MARCH 9, 2020, was always going to be a big day for Slack. The Monday after the start of daylight saving time in the United States brings the U.S. and Europe an hour closer together, and the extra hour of workday overlap between the two continents has traditionally resulted in a jump in simultaneous users on the digital messaging platform.
But that Monday, something unexpected happened.
Concerns about the coronavirus had been taking hold the previous week across the United States. Amazon, Apple, Facebook, and Google began to tell employees to work from home. Stanford University canceled in-person classes. South by Southwest called off its Austin festival completely. MGM postponed the launch of the 25th James Bond movie from Easter to Thanksgiving. Its title: No Time to Die.

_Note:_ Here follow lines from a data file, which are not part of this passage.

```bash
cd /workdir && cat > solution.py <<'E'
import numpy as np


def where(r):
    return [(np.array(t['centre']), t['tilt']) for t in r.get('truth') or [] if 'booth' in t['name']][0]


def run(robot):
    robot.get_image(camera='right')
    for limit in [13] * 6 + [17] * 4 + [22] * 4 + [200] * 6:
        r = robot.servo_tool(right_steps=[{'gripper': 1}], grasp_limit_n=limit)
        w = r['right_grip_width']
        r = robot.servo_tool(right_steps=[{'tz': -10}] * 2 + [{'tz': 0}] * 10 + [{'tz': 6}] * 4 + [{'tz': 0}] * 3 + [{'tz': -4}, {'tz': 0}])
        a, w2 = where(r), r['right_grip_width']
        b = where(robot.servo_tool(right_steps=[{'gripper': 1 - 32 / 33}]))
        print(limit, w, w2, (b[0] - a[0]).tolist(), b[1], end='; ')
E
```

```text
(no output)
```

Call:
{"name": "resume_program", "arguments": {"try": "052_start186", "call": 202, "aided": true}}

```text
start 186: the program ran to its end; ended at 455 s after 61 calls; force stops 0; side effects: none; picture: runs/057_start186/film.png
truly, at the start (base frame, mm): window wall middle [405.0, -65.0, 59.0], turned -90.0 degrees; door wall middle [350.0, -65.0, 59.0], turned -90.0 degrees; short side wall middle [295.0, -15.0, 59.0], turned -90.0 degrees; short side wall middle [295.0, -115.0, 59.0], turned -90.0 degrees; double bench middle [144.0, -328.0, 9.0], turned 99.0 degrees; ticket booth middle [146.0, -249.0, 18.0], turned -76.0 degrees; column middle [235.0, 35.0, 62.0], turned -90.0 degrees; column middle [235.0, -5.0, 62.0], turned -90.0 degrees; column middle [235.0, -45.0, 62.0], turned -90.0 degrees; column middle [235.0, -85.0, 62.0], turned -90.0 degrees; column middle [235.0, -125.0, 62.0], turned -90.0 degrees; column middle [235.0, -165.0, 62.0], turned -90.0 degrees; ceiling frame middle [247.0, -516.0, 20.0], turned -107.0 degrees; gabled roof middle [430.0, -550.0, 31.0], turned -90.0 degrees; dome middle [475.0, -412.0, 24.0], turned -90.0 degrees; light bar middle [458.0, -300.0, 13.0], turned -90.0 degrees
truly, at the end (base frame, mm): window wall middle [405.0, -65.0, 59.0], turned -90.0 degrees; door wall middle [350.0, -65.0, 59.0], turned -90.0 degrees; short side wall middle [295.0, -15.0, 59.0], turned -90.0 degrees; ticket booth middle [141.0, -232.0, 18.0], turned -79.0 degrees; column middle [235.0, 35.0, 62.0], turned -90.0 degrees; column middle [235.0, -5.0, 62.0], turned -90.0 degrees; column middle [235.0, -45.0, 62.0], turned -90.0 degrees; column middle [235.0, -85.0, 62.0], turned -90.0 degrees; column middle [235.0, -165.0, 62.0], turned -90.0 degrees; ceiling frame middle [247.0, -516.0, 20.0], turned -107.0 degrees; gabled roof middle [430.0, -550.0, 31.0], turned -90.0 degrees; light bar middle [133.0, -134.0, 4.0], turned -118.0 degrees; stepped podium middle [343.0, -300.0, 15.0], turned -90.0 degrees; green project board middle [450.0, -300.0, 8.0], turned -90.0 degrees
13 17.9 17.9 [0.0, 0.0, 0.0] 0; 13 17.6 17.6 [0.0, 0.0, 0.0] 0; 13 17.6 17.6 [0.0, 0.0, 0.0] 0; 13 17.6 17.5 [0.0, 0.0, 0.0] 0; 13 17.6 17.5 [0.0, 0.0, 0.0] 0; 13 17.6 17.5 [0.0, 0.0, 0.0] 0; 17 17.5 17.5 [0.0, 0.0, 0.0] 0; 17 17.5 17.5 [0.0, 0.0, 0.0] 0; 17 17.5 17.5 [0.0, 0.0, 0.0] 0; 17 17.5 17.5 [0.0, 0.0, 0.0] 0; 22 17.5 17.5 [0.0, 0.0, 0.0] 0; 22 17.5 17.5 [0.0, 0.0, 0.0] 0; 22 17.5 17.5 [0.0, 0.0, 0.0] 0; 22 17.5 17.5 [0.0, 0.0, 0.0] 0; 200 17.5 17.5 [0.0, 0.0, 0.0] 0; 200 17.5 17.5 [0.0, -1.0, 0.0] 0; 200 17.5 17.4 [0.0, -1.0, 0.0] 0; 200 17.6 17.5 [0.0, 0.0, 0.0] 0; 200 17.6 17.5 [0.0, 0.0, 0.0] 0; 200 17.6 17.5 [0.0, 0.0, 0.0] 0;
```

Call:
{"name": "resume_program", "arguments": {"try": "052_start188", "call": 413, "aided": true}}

“We expected to see a spike on that Monday morning,” says Cal Henderson, Slack’s CTO. The company has “an internal channel that automatically posts when we set a new record,” and its automated chime went off more than once that day: Slack’s worldwide connected users hit an all-time high. The number of daily messages sent did, too. “We didn’t build Slack for a global pandemic,” says Henderson, just over a week after hitting this benchmark. “But it is hugely applicable to what’s happening in the world.”
Diese Geschichte stammt aus der May - June 2020-Ausgabe von Fast Company.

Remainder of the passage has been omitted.